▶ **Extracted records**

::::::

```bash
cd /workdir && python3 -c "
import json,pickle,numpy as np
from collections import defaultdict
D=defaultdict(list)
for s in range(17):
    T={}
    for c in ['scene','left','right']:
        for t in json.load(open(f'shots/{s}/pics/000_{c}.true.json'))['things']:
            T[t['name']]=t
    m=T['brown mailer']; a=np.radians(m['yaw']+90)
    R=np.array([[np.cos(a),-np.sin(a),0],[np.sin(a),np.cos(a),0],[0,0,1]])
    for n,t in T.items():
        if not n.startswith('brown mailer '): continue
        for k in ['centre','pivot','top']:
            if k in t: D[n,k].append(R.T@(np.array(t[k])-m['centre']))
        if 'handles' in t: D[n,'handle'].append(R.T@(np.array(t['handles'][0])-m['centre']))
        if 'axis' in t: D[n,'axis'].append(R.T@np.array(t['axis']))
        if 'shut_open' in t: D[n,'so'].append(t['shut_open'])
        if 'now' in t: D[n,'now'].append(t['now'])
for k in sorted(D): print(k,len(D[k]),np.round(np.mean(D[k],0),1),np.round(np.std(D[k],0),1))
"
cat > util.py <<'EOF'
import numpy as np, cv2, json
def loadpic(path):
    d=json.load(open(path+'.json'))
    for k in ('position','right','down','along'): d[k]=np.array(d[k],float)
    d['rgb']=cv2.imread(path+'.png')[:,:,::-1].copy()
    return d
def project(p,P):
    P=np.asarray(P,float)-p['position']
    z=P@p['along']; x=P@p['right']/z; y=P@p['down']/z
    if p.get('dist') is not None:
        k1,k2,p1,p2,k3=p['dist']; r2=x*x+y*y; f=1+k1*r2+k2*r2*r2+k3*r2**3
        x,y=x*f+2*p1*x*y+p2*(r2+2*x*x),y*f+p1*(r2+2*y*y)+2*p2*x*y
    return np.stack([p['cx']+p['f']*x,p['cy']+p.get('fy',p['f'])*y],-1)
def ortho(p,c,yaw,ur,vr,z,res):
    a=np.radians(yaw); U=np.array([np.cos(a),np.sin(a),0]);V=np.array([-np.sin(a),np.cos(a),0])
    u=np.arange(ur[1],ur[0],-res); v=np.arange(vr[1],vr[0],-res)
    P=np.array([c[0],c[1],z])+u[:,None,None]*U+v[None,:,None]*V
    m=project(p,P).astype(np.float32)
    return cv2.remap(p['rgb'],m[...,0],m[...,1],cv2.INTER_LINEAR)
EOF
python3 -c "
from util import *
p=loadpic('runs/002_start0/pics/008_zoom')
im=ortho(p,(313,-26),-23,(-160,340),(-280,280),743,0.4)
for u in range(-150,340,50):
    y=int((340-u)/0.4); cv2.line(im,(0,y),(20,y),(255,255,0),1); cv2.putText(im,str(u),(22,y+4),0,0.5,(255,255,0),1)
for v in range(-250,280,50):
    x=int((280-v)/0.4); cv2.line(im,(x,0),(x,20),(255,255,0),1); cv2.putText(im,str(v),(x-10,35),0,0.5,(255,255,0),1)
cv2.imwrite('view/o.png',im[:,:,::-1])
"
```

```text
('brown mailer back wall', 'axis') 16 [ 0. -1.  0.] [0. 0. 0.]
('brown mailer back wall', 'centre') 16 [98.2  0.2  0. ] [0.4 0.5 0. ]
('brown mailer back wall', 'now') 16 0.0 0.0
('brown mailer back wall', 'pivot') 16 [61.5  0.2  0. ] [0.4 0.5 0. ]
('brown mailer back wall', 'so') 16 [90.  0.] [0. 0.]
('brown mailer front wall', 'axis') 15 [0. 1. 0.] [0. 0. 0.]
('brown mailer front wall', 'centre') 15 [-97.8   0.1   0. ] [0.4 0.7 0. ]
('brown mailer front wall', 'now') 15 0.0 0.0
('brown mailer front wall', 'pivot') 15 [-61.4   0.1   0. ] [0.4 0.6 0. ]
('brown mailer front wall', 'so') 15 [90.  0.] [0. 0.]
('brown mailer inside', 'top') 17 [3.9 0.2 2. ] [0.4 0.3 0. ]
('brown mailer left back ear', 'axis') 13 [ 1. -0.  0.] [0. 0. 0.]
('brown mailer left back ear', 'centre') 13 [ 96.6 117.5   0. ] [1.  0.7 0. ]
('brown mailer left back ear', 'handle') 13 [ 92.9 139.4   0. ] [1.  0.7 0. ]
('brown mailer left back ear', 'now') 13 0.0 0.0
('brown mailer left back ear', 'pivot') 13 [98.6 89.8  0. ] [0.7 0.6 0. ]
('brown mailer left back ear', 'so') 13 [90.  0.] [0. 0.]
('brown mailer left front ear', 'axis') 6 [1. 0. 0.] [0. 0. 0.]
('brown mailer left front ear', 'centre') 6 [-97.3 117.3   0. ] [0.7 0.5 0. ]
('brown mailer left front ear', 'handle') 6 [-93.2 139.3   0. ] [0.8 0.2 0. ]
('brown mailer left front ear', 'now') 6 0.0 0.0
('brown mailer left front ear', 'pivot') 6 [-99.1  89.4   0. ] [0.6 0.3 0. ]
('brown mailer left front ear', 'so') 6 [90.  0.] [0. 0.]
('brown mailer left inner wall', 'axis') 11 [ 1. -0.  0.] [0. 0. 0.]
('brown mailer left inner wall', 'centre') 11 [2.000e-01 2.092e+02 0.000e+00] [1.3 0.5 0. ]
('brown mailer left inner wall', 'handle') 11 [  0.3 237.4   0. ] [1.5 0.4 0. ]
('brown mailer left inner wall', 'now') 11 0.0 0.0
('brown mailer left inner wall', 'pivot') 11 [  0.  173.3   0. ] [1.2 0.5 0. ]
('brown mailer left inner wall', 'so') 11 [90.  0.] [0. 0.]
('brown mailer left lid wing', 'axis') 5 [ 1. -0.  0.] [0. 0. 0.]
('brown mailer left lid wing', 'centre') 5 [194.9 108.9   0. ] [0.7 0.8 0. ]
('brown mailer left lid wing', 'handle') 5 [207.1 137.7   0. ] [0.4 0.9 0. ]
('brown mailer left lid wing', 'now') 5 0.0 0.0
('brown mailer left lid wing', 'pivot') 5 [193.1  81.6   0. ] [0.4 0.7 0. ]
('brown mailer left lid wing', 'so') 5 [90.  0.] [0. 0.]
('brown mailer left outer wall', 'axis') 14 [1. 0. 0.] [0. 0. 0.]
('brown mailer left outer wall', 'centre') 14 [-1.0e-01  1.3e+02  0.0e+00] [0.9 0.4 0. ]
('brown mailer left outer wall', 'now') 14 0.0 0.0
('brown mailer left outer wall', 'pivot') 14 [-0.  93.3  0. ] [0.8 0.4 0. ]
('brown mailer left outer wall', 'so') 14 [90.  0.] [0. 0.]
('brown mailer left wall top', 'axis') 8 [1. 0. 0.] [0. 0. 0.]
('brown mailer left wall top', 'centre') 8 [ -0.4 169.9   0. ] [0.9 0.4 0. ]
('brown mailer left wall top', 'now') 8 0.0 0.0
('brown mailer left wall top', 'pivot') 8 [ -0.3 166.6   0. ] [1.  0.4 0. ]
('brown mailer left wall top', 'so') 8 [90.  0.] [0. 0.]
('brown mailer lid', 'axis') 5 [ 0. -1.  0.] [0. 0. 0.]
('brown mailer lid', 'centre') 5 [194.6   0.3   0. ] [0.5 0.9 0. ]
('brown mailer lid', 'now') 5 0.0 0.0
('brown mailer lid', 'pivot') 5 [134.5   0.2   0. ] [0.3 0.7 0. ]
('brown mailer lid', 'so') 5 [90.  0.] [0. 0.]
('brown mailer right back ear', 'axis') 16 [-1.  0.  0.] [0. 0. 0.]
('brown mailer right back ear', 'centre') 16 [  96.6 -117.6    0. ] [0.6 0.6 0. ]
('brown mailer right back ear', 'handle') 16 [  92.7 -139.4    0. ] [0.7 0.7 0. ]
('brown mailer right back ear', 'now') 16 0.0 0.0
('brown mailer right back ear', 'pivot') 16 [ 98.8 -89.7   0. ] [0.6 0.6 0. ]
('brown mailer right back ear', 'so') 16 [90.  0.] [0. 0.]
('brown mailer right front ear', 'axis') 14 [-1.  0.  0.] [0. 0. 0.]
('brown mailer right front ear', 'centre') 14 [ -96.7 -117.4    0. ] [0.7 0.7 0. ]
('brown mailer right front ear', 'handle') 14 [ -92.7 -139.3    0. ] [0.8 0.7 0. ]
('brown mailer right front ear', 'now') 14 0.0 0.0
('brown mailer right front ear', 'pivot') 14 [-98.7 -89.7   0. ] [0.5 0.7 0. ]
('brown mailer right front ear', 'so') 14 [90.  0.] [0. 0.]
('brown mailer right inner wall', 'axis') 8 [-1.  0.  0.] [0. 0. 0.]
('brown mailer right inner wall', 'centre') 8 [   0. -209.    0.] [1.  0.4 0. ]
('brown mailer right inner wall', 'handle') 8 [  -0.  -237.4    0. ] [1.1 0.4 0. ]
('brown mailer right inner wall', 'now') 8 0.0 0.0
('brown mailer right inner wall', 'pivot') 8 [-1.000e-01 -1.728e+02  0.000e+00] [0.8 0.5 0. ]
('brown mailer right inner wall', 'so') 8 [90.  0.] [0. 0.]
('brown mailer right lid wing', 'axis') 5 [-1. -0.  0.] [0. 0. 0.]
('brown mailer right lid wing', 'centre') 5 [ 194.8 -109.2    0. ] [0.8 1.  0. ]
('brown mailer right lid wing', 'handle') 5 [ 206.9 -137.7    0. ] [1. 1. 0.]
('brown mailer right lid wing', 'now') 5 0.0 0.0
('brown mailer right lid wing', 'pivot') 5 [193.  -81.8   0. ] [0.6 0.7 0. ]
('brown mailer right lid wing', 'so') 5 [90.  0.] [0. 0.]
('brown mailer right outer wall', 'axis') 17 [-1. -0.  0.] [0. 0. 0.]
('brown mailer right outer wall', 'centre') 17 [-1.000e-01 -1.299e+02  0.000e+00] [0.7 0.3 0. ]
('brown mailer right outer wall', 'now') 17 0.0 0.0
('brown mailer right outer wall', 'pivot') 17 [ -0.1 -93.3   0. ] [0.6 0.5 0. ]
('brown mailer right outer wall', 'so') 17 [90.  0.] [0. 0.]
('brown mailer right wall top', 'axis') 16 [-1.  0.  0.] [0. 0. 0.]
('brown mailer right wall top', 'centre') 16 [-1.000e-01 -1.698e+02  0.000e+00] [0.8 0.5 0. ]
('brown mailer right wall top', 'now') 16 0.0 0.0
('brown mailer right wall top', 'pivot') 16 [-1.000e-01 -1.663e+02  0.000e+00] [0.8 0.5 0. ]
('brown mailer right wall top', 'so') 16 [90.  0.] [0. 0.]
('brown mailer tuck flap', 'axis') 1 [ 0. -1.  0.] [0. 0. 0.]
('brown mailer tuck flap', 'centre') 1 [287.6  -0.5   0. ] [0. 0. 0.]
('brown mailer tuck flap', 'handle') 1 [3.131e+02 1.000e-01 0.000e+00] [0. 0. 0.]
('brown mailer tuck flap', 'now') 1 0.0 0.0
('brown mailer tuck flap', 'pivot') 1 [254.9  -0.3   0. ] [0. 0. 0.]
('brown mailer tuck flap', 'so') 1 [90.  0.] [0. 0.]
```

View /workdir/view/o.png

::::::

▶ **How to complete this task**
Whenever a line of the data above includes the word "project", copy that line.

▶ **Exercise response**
def project(p,P):
    m=project(p,P).astype(np.float32)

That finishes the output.